I reworked the plot so that it takes place in south Georgia and this seems to have worked. I’m from the northern part of the state, the Piedmont, but I have family in the Coastal Plain. I’ve spent time there as more than a tourist. I know the swamps and marshes of Georgia in a specific way: swamp iris, anhinga, hog-nosed snake.

Q: Why did you choose 1959 and 2009 to set the novel, and did you need to do much research to write the book?

A: I worked first with the 2009 plotline. It was important to me that the recession affect the fate of  every character in the contemporary story. This doesn’t mean that every character is directly affected. There are so many forces acting upon us of which we have only the faintest awareness. I wanted the novel to reflect this truth.

So we have Jonathan, whose job at the concrete plant is directly affected by the collapse of the housing market, and we have his wife Lexie, whose commitment to her marriage erodes as Jonathan’s anger and anxiety escalate.

We have Bird, economically untouched by the recession. But when he decides to sell his life insurance business and retire, his secretary, Doreen, creates a plan to steal his business from him rather than face unemployment in a small town with little work.

I did a lot of research on the construction materials industry to write the 2009 plotline. My husband is a geologist who works in aggregates, so I had access. I toured a cement plant and interviewed several people. I read trade magazines.

I did less research into the insurance industry—a long conversation with a friend in the business was enough to answer the questions I had.

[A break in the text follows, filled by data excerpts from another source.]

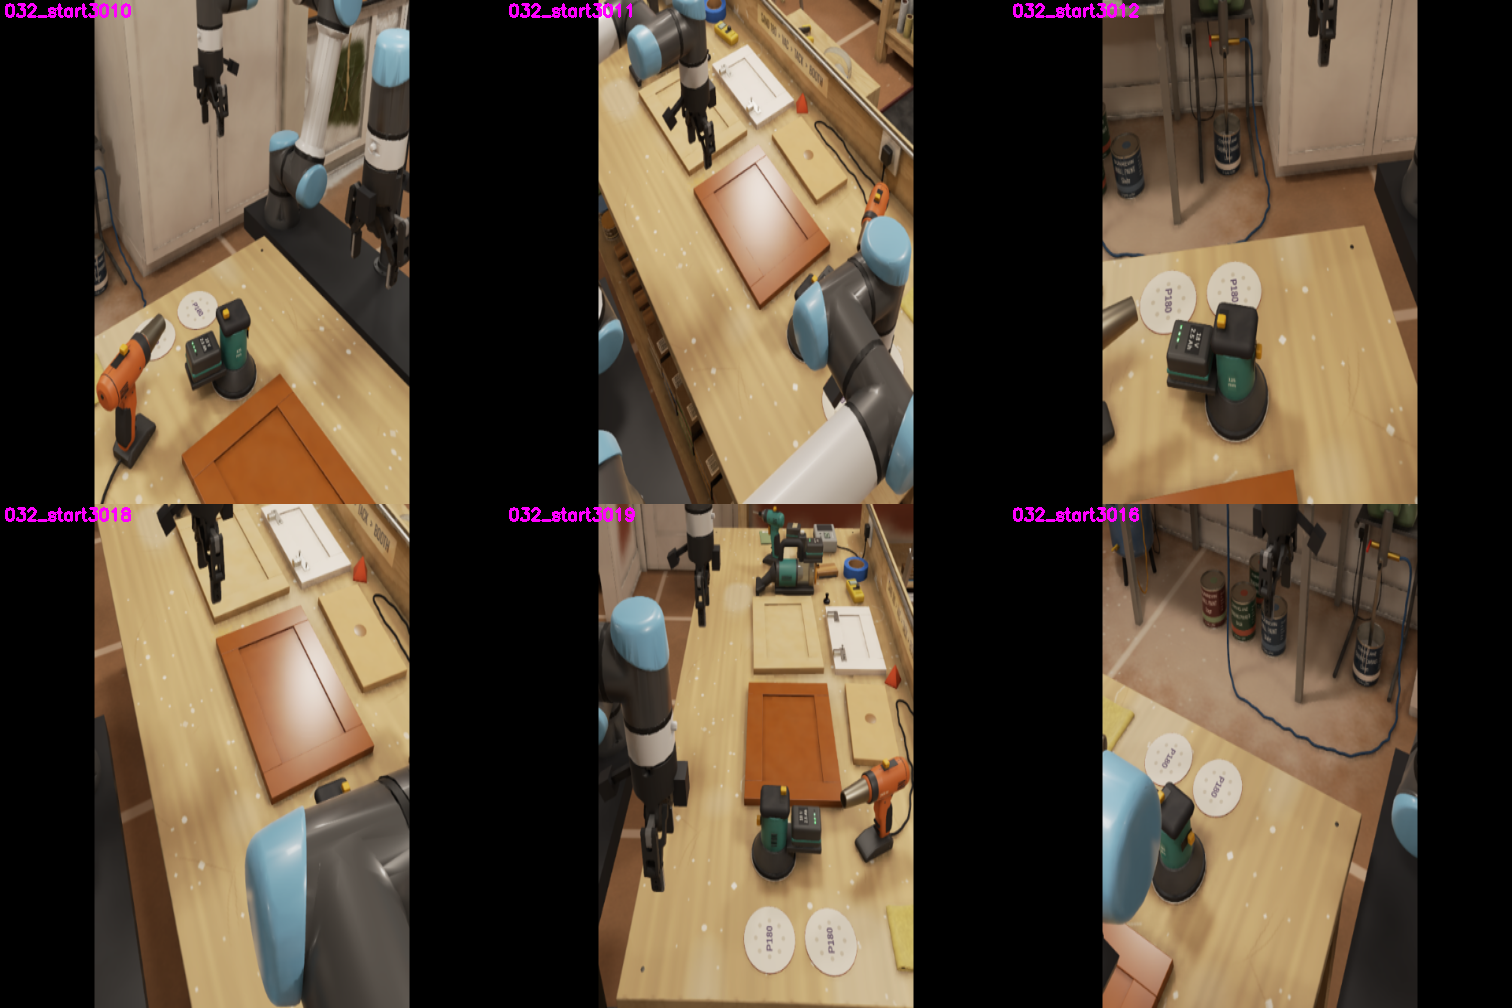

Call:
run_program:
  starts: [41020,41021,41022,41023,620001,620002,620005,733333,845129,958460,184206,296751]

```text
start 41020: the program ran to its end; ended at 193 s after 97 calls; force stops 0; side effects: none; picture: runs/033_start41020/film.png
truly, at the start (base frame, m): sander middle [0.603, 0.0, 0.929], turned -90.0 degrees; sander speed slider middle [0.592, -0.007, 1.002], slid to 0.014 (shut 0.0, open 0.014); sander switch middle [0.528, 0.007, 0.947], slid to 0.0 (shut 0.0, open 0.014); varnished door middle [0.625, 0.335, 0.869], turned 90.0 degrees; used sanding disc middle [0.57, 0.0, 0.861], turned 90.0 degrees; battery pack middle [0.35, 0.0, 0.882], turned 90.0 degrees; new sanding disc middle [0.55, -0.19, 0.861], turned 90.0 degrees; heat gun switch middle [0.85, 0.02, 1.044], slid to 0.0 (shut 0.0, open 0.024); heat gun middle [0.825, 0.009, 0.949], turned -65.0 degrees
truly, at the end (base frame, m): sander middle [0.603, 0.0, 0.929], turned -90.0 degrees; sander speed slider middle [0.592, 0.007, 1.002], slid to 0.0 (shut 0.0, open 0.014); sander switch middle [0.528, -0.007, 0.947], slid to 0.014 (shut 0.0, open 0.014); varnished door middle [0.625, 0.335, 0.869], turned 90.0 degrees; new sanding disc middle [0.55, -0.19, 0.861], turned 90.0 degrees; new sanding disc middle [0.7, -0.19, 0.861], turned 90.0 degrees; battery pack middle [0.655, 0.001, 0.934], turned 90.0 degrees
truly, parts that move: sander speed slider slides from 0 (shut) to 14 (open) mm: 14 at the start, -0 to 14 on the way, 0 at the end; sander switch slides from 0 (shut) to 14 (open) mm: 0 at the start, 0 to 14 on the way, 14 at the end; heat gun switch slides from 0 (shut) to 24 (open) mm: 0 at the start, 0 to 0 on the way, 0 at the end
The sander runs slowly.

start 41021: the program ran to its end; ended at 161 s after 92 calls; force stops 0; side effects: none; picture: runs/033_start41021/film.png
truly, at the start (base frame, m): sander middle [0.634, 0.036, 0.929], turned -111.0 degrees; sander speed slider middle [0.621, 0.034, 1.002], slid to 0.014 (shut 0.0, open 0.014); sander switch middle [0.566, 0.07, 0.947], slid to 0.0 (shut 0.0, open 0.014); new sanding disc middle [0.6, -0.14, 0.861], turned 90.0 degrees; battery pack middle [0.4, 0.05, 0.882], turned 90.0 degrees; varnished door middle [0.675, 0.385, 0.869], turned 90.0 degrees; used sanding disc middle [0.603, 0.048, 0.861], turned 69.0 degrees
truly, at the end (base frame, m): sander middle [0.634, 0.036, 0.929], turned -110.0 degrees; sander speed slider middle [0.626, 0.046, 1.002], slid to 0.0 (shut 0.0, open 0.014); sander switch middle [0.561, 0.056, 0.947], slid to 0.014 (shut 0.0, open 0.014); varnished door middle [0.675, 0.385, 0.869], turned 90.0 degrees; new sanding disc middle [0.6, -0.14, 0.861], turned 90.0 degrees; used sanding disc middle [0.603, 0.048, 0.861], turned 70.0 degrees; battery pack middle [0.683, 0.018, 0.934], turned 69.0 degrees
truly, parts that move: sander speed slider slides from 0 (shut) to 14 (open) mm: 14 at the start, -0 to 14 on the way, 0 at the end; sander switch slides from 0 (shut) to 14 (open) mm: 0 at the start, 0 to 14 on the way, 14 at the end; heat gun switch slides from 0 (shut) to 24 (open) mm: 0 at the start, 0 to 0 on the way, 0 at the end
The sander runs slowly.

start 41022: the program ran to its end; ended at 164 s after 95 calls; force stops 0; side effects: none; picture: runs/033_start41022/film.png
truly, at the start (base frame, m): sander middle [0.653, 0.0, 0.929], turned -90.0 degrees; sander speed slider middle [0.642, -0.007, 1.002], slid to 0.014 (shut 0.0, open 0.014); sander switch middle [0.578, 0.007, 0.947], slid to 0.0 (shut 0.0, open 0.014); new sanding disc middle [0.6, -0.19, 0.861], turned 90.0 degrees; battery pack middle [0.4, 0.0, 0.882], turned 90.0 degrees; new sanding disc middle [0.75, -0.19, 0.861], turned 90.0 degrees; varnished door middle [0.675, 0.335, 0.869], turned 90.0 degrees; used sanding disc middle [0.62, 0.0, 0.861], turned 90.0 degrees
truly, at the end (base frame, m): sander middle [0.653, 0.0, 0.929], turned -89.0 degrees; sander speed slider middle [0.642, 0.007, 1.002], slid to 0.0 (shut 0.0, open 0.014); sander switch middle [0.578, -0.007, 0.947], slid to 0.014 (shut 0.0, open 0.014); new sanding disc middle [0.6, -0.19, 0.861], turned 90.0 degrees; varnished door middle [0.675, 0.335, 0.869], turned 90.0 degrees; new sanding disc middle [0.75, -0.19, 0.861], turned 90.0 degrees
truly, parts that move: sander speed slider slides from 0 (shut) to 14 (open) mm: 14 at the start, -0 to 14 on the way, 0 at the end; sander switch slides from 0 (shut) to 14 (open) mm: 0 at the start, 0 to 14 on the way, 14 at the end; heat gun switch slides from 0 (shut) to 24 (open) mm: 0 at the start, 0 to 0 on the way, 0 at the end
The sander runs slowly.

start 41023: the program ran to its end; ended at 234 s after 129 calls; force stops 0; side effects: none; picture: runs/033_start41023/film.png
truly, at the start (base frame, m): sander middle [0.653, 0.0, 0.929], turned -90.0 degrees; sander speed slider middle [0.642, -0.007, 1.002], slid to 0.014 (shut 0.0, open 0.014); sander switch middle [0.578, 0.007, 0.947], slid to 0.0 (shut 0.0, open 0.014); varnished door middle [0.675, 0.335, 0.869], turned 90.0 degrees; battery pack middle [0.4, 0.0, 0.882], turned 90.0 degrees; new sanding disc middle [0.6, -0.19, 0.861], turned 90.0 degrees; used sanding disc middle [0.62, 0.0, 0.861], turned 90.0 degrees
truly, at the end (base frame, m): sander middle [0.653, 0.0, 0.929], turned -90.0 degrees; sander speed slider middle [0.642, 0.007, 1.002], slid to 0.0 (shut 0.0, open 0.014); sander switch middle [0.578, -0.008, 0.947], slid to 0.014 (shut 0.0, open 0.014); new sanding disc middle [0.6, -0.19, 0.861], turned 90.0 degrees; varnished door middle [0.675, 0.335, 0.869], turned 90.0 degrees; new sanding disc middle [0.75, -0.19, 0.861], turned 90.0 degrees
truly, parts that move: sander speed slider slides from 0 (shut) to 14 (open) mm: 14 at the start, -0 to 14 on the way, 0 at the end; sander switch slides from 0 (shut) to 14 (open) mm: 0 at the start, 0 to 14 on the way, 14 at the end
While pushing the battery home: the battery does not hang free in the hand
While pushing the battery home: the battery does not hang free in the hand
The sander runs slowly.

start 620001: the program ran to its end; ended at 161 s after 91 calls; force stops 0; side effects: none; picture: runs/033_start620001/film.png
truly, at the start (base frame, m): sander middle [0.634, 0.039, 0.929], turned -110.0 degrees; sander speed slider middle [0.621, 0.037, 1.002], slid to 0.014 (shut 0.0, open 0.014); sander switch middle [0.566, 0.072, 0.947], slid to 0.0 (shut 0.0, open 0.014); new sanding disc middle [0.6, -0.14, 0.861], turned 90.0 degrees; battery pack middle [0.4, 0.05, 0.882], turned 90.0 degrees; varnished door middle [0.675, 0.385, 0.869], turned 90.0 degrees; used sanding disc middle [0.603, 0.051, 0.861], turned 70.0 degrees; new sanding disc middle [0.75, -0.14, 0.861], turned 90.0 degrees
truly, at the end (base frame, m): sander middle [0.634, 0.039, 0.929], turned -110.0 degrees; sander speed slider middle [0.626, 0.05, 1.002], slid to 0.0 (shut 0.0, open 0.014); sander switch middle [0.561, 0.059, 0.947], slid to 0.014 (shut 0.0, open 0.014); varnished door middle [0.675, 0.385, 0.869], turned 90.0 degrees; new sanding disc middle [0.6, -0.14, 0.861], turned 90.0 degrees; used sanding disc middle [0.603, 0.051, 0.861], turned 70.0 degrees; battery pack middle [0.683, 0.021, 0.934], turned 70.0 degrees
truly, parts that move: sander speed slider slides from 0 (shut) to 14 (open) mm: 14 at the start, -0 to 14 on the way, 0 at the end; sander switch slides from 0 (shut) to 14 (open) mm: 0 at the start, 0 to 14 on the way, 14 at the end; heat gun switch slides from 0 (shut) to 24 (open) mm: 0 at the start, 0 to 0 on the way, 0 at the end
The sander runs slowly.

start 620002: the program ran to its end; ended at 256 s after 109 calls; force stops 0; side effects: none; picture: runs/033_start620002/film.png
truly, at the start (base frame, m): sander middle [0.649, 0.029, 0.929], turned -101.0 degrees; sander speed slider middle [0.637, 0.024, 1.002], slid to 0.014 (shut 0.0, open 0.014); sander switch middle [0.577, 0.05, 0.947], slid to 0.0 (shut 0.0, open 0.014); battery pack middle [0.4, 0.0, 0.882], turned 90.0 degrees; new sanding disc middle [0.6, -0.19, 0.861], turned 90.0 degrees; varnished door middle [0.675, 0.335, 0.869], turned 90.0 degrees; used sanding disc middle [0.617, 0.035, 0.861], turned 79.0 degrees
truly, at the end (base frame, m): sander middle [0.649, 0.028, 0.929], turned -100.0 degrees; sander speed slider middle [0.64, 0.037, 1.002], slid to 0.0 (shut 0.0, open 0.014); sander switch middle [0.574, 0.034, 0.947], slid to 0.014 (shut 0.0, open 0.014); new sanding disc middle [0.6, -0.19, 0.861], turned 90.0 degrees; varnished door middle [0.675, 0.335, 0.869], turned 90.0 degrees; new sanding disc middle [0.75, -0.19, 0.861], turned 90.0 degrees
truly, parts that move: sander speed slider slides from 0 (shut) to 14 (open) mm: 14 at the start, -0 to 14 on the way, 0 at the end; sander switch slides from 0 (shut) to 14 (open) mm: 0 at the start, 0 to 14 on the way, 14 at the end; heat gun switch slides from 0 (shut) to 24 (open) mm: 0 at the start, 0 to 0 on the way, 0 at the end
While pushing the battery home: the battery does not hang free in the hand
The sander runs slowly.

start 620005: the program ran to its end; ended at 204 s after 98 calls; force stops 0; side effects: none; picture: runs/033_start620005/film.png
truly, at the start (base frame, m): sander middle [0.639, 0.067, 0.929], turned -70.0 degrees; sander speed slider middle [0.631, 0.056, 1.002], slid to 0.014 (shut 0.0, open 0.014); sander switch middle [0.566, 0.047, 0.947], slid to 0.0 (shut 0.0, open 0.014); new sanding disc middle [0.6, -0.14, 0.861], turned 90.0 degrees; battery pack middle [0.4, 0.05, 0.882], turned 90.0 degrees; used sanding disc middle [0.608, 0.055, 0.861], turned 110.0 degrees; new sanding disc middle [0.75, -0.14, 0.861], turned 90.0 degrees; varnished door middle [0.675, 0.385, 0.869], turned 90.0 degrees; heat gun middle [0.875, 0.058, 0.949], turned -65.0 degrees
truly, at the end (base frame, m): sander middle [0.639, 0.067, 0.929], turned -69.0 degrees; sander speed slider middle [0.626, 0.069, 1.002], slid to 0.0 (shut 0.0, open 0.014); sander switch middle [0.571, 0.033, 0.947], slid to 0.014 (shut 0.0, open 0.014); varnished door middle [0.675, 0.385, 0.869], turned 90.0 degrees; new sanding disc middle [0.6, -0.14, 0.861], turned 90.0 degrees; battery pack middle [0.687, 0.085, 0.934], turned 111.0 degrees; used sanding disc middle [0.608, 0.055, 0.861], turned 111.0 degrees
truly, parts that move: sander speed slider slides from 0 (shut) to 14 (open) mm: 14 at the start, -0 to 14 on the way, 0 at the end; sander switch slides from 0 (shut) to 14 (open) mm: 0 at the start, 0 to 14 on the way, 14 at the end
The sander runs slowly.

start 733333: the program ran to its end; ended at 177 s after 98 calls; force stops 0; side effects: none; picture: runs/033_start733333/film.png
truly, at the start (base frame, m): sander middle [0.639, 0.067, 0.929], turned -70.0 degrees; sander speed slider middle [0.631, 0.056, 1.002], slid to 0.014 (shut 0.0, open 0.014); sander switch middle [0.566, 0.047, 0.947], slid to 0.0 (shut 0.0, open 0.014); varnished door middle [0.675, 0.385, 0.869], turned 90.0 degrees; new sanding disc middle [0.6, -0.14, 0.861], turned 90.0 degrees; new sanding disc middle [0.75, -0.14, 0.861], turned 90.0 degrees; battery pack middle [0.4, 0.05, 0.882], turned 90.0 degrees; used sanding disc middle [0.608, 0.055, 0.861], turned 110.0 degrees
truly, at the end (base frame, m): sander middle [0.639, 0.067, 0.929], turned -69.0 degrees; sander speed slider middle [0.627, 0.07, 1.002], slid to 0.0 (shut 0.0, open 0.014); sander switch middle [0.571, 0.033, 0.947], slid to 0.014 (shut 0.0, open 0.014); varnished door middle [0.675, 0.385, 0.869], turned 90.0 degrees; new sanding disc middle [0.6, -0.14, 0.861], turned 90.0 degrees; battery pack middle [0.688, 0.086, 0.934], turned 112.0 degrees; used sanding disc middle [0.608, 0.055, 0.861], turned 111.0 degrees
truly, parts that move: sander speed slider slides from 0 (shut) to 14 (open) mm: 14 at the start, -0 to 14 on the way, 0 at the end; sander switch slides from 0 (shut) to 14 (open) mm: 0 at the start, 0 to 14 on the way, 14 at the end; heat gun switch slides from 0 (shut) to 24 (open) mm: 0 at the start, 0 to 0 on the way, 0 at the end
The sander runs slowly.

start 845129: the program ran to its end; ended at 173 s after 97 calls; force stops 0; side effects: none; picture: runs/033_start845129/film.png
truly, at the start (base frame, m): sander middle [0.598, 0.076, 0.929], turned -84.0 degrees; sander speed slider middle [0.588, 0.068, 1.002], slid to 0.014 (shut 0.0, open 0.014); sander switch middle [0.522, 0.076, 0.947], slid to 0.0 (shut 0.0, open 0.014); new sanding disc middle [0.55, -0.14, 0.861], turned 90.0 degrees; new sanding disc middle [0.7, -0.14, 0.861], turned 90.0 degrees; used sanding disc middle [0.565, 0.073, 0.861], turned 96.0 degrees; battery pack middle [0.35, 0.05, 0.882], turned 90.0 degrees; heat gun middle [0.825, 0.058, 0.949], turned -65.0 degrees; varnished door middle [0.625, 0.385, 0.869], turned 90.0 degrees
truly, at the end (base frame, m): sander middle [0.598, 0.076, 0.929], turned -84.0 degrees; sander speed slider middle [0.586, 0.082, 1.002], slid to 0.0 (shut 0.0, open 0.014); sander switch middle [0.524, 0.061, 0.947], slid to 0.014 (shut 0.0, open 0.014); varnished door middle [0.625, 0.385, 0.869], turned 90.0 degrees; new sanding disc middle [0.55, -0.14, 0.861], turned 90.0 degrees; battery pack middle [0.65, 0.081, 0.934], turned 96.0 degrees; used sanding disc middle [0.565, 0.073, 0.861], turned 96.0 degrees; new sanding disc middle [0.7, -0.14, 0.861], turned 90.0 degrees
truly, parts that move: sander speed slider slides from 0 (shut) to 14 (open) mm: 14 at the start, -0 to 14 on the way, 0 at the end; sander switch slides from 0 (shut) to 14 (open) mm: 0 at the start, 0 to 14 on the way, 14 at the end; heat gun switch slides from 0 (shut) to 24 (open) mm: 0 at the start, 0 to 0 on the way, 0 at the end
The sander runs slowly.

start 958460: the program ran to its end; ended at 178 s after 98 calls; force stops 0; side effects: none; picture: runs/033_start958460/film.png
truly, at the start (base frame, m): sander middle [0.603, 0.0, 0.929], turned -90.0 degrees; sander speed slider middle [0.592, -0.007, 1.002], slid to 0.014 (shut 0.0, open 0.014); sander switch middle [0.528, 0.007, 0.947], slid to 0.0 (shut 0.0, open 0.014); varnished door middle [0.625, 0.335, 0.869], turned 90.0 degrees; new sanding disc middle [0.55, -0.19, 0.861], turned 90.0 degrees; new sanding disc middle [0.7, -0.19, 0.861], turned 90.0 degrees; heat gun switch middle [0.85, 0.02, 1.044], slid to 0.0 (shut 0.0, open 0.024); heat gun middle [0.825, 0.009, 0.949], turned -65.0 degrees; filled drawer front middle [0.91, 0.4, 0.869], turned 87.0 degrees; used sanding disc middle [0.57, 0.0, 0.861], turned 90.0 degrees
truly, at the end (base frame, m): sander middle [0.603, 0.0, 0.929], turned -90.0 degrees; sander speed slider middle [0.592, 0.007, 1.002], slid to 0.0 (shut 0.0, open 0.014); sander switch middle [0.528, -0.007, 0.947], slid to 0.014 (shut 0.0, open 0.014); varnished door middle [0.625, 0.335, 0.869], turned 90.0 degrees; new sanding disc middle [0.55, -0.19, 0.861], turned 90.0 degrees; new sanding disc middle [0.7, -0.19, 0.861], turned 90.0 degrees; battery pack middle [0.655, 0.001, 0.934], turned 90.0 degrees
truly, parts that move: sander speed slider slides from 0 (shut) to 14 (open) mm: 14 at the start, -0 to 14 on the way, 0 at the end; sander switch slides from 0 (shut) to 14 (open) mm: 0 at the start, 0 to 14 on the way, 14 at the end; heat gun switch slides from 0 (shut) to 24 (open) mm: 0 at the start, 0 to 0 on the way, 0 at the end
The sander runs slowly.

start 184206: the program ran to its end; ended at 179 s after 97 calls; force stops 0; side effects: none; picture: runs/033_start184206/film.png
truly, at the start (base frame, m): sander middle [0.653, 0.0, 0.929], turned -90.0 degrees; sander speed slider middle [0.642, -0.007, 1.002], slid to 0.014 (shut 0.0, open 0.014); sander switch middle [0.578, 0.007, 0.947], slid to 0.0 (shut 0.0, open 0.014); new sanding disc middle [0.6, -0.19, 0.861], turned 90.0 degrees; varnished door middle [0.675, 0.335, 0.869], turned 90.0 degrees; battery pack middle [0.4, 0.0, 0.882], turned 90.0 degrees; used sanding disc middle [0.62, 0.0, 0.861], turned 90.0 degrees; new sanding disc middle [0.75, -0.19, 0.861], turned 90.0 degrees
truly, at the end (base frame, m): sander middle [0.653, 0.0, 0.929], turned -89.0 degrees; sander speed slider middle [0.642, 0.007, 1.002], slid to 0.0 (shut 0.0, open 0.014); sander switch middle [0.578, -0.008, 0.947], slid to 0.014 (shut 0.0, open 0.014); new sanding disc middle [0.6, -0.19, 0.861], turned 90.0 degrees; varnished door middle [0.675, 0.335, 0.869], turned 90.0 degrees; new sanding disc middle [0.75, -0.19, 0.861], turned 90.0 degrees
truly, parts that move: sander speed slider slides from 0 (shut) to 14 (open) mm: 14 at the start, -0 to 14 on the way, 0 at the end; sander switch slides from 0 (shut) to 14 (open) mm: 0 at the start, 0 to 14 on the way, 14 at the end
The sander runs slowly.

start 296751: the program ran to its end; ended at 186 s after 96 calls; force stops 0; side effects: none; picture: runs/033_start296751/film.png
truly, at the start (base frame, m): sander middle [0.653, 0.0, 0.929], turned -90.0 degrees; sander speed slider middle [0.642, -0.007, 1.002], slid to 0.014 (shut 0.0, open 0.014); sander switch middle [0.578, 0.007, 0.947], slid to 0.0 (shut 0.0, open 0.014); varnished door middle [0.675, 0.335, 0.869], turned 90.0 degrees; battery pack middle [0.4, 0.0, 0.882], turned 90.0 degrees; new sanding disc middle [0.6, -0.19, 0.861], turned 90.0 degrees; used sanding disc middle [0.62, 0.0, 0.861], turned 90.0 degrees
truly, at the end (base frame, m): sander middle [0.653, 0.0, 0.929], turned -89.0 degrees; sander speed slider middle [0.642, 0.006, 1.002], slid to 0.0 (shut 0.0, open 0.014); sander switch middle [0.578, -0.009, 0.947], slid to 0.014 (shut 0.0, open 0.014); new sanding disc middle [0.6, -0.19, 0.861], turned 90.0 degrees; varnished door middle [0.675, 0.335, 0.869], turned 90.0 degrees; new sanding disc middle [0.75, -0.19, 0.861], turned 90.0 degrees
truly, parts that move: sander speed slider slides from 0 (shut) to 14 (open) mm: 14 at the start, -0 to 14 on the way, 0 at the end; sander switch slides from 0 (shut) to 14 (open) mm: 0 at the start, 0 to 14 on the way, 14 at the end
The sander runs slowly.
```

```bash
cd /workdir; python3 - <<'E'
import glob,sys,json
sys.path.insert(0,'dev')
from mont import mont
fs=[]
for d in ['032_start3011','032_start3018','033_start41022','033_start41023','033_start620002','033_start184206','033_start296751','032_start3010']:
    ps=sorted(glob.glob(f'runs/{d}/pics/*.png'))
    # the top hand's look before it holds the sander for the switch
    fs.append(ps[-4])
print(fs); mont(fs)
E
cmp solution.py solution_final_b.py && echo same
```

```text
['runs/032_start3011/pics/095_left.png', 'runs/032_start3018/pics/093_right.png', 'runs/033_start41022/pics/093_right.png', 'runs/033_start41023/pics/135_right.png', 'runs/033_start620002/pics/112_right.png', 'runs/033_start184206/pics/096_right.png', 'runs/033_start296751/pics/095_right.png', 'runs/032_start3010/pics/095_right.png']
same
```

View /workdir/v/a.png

As for the 1958-1959 plotline, at first I tried to fit the events into flashbacks.

I wrote the novel in close third person, which is similar to first person in terms of the information that a single character can know. There was information I needed to give the reader about Bird’s teenage years that he wouldn’t be able to properly convey as his adult self.

I also needed the reader to see Doreen’s mother, but more sympathetically than could be done through Doreen’s adult eyes. The events of 1958-9 became their own plotline.

I had to do historical research for this storyline. I researched the Civil Rights movement in southeast Georgia in the late 1950s and the history of the Fulton Bag and Cotton Mill. I researched the history of the meat packing industry in Chicago. I researched music and cars and clothes. I looked at the progression of indoor plumbing in rural Georgia.

There were so many details that I tried to get right.

The extended geological metaphor undergirding the novel demanded research too. I live with a geologist, so I’ve had a couple of decades of impromptu field lessons at this point, but I still needed to read several papers on crystal formation.

Q: What do you hope readers take away from the story?

A: I hope readers question societal structures as they read the book. I hope they consider the ways they are bound and the ways they are free. I hope they think about whom they help to liberate and whom they help to oppress.

I also hope readers get sucked into the narrative and stay up too late finishing one more chapter.  

Q: What are you working on now?

A: I’m working on another novel. It is set along the Altamaha River in coastal Georgia.

Q: Anything else we should know?

A: If you’re curious about The Nature of Remains, you can read the introduction to the first section on my website: www.gingereager.com.